This is necessary in certain conditions where Parameter Sniffing (caching a bad execution plan based on your first call; every call thereafter runs very slow) has been identified as an issue. It should not be used in most other scenarios as caching execution plans is usually a good thing.

For example, imagine a LINQ SQL query: orders.Where(o => o.CategoryId = myvalue).

And an Orders table, where 99.9% is category "1" and .01% is category "2".
If you call this searching for category 2, it will cache an execution plan that is absolutely terrible if you then call it for category 1. This is a perfect parameter of parameter sniffing/cached execution plans causing huge performance issues.

In ADO.NET, you would either rename the query parameter to get a new execution plan each time, or add OPTION (RECOMPILE) to the SQL.

EF does not easily give you a way to do either of these, without customization. I have found the following solution for this: Implement DbCommandInterceptor, which requires EF version 6.0 or higher.
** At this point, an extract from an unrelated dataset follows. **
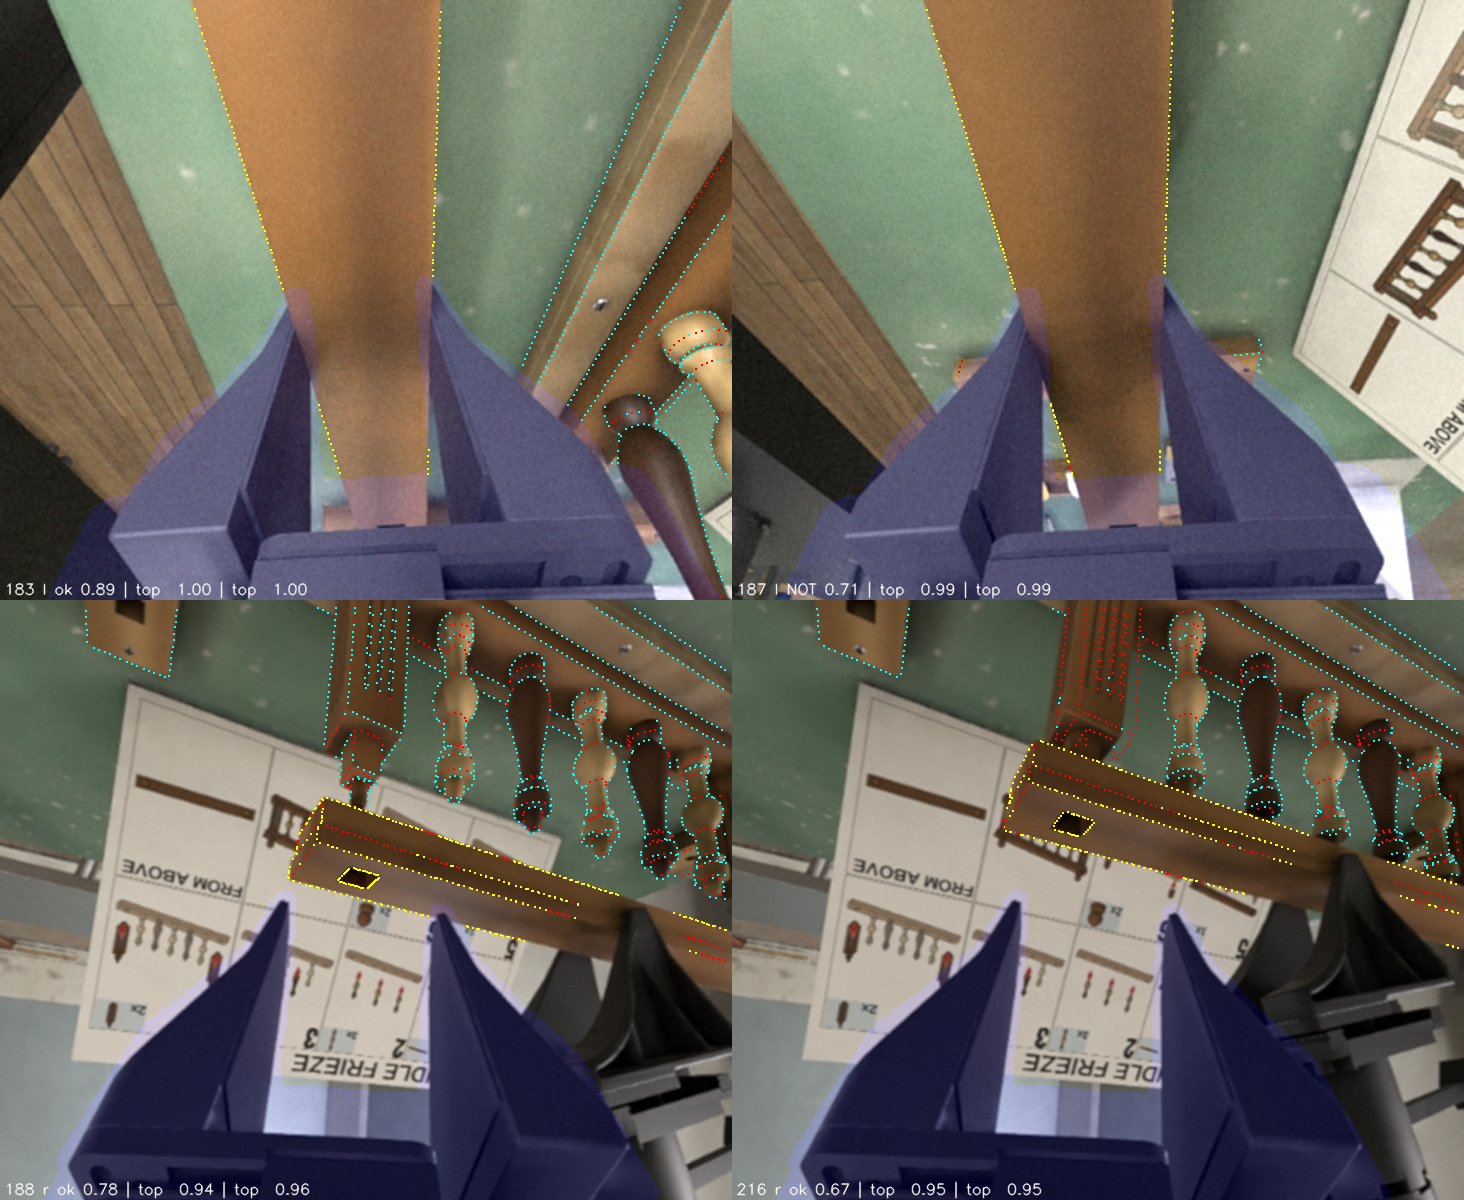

[Note: a simpler way to solve this is to disable parameter sniffing at the level of the entire database using this command: DBCC TRACEON (4136,-1); but this will affect every query.]
[Note: if you are calling a Stored Procedure with LINQ, the solution is to use local param vars in the procedure, OR add "OPTION (OPTIMIZE FOR UNKNOWN)" after the order by clause.]

Here is the solution:
Create this class:

using System;
using System.Data.Common;
using System.Data.Entity.Infrastructure.Interception;

public class RecompileDbCommandInterceptor : IDbCommandInterceptor
{
public void NonQueryExecuted(DbCommand command, DbCommandInterceptionContext<int> interceptionContext)
{
}

public void NonQueryExecuting(DbCommand command, DbCommandInterceptionContext<int> interceptionContext)
{
if (!command.CommandText.EndsWith(" option(recompile)"))
{
command.CommandText += " option(recompile)";
}
}

public void ReaderExecuted(DbCommand command, DbCommandInterceptionContext<DbDataReader> interceptionContext)
{
}

public void ReaderExecuting(DbCommand command, DbCommandInterceptionContext<DbDataReader> interceptionContext)
{
if (!command.CommandText.EndsWith(" option(recompile)"))
{
command.CommandText += " option(recompile)";
}
}

public void ScalarExecuted(DbCommand command, DbCommandInterceptionContext<object> interceptionContext)
{
}

public void ScalarExecuting(DbCommand command, DbCommandInterceptionContext<object> interceptionContext)
{
if (!command.CommandText.EndsWith(" option(recompile)"))
{
command.CommandText += " option(recompile)";
}
}
} // class

And then before your query, add the interceptor to the global instance.
You should remove it after your query is done.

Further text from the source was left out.